Location
- Country: United States
- State: Maryland
- Area: Delmarva Peninsula
- Counties: Wicomico County; Worcester County;

Physical characteristics
- • location: Wicomico County, Maryland
- Mouth: Pocomoke River
- • location: Below Snow Hill, Maryland
- • coordinates: 38°09′36″N 75°25′23″W﻿ / ﻿38.160°N 75.423°W
- Length: 20.8 mi (33.5 km)

= Nassawango Creek =

Largest tributary of the Pocomoke River in Maryland, USA

Nassawango Creek (/næsəˈwɒŋɡoʊ/ or /næsəˈwæŋɡoʊ/) is a stream in the U.S. state of Maryland; it is the largest tributary of the Pocomoke River, located on the Delmarva Peninsula. Older variations on the same name include Nassanongo, Naseongo, Nassiongo, and Nassiungo, meaning "[ground] between [the streams]". Early English records have it as Askimenokonson Creek, after a Native settlement near its headwaters (askimenokonson roughly approximating a local Algonquian word meaning "stony place where they pick early [straw]berries").

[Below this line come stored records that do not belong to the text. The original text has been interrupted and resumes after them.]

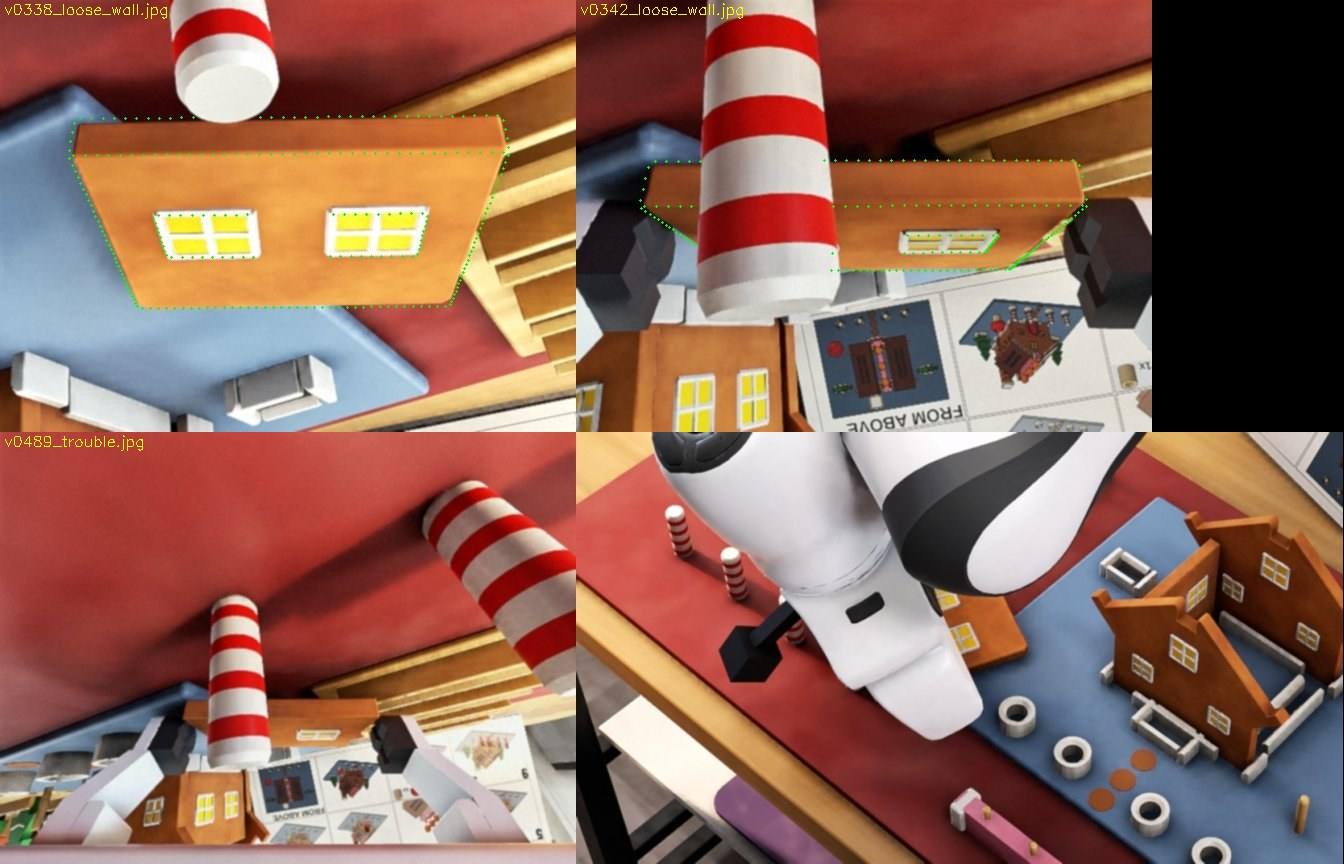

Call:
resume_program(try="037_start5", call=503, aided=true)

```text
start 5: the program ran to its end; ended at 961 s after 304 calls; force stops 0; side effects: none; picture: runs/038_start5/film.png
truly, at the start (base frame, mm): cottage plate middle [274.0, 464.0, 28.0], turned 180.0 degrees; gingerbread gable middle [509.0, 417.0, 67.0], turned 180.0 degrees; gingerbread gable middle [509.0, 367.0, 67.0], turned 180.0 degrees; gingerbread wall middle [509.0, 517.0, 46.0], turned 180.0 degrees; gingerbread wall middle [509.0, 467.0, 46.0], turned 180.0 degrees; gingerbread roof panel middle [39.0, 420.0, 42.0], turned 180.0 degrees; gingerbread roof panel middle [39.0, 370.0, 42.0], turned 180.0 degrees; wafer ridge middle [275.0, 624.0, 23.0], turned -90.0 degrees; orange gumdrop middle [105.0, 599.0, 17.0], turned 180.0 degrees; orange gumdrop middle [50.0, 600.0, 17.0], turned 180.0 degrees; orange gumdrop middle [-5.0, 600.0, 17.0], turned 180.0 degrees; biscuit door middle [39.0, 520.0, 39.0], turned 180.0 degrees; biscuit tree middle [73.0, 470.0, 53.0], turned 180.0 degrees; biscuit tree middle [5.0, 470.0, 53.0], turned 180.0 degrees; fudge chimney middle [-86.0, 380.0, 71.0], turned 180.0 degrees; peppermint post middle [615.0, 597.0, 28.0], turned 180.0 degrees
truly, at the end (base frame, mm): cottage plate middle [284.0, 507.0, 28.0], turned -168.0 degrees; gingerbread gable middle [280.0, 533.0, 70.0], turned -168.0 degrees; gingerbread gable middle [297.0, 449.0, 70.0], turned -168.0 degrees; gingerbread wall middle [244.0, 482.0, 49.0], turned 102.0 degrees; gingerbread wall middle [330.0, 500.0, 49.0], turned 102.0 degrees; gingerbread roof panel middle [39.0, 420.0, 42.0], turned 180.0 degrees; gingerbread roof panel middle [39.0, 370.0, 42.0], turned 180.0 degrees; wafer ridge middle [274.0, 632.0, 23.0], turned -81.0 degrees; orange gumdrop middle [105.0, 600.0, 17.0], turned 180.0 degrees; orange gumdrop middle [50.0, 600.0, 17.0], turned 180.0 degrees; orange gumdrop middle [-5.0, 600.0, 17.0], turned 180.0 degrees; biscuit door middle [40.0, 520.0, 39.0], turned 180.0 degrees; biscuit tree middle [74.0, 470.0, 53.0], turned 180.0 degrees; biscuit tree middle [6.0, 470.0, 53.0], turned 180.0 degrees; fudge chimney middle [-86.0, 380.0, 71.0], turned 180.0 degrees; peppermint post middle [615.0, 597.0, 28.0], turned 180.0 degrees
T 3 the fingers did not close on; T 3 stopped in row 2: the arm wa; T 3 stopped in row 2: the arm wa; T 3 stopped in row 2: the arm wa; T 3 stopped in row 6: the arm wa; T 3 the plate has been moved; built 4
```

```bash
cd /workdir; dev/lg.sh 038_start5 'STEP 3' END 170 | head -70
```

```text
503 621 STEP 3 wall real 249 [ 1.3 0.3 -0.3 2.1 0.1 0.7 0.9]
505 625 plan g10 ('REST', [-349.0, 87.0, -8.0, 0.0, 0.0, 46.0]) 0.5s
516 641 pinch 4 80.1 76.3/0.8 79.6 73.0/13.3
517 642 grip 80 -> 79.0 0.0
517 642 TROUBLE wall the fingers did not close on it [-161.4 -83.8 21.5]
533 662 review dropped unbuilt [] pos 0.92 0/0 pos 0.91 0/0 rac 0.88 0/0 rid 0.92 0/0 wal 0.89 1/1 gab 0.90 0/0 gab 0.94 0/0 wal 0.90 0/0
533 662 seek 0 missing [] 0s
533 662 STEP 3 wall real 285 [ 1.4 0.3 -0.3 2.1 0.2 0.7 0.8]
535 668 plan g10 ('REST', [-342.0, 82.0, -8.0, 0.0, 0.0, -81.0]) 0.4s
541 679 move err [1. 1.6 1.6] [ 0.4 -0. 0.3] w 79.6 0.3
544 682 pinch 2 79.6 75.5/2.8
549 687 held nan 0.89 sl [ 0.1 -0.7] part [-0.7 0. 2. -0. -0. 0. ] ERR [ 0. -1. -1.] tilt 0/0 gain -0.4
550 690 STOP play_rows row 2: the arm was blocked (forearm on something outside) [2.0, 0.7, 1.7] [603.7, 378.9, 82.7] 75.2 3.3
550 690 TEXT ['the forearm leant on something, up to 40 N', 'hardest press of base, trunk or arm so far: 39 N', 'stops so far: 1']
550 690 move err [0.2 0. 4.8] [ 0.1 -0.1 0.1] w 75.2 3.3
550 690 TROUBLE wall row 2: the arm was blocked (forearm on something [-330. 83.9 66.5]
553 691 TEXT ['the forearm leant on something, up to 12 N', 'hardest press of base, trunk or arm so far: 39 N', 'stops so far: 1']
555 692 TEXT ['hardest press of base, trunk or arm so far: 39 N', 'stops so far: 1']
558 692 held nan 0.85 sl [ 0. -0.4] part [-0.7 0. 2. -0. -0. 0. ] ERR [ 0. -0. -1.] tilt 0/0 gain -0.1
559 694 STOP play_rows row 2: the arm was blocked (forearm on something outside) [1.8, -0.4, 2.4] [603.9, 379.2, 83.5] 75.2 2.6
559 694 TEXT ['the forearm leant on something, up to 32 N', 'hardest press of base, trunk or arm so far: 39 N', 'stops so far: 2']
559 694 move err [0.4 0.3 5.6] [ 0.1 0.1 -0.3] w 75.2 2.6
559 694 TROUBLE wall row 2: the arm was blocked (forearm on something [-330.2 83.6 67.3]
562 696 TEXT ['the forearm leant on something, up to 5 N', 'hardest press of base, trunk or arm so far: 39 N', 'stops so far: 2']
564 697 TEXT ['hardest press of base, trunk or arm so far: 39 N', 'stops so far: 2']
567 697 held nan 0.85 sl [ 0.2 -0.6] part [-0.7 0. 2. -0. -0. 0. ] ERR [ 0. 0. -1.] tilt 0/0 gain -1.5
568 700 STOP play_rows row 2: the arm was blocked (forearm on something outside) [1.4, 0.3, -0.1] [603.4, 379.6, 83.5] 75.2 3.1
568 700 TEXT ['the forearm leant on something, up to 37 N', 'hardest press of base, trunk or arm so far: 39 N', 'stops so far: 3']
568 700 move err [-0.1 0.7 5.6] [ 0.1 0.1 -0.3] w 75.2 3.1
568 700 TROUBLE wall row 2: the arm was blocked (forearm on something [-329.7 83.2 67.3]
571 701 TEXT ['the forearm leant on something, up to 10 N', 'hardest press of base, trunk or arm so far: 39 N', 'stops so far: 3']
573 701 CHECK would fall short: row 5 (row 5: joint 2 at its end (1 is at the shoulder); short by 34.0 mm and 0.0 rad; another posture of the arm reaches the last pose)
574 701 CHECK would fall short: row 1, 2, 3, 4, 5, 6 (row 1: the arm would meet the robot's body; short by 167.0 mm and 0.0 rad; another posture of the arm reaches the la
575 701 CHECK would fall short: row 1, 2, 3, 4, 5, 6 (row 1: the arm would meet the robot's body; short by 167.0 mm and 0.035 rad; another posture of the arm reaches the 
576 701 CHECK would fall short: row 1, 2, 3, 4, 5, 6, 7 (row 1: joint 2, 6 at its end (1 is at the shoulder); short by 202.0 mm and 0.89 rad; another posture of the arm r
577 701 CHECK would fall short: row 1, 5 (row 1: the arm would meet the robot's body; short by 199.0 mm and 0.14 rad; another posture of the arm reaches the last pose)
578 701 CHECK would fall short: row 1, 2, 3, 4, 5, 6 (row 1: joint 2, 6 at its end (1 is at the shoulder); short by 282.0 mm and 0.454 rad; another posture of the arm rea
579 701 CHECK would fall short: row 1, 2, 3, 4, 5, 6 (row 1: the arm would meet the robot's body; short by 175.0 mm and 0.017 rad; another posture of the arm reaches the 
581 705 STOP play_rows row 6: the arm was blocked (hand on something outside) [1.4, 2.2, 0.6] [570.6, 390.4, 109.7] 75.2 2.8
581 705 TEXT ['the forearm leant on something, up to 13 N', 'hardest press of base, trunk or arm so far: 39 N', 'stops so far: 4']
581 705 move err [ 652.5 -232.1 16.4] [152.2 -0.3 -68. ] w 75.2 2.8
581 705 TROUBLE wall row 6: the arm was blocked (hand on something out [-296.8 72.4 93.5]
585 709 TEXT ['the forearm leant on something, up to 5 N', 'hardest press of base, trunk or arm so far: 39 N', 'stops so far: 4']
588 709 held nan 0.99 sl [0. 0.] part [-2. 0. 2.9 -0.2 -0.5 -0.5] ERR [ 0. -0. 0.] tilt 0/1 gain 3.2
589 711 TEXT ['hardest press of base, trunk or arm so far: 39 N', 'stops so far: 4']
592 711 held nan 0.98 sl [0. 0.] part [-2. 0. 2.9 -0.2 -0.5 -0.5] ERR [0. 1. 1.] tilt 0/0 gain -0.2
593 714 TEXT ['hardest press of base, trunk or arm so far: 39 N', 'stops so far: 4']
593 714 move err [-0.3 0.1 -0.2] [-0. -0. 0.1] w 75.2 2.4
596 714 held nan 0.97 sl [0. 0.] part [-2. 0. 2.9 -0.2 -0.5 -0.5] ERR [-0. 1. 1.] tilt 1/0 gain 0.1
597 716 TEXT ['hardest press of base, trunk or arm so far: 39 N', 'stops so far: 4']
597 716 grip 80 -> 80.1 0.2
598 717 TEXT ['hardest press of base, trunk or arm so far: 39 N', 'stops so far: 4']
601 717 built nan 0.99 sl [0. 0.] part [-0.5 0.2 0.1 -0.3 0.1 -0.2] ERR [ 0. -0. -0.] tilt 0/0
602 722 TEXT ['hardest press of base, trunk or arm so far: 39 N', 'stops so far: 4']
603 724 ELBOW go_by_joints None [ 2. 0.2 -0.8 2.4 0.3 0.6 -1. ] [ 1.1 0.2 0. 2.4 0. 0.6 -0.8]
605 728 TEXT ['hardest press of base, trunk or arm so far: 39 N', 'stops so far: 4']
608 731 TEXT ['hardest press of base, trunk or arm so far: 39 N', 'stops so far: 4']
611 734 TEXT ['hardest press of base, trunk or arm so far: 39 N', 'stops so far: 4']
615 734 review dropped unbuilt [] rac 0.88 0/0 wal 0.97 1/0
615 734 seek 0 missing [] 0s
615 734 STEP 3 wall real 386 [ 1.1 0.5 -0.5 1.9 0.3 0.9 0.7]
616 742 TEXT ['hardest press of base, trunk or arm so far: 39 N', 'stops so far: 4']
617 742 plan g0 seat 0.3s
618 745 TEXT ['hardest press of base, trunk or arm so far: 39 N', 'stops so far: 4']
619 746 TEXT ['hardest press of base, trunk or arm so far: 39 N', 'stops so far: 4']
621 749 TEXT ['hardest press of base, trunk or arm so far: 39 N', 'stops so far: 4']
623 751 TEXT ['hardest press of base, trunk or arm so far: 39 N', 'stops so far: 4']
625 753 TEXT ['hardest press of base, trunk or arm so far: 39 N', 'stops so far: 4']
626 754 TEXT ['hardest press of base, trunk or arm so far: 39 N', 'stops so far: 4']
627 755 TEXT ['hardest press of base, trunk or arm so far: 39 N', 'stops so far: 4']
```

The Nassawango rises in Wicomico County, Maryland and flows 20.8 mi through Worcester County to join the Pocomoke below Snow Hill. Large portions of its drainage lie within the Pocomoke River State Forest and The Nature Conservancy's Nassawango Creek Preserve. Nassawango Creek and its tributaries were once dammed in several places for mills; one dam site, became an early industrial blast furnace operation, where bog iron ore was smelted to make pig iron at Furnacetown during the first half of the 19th century. Today, the furnace grounds are considered a local historical landmark.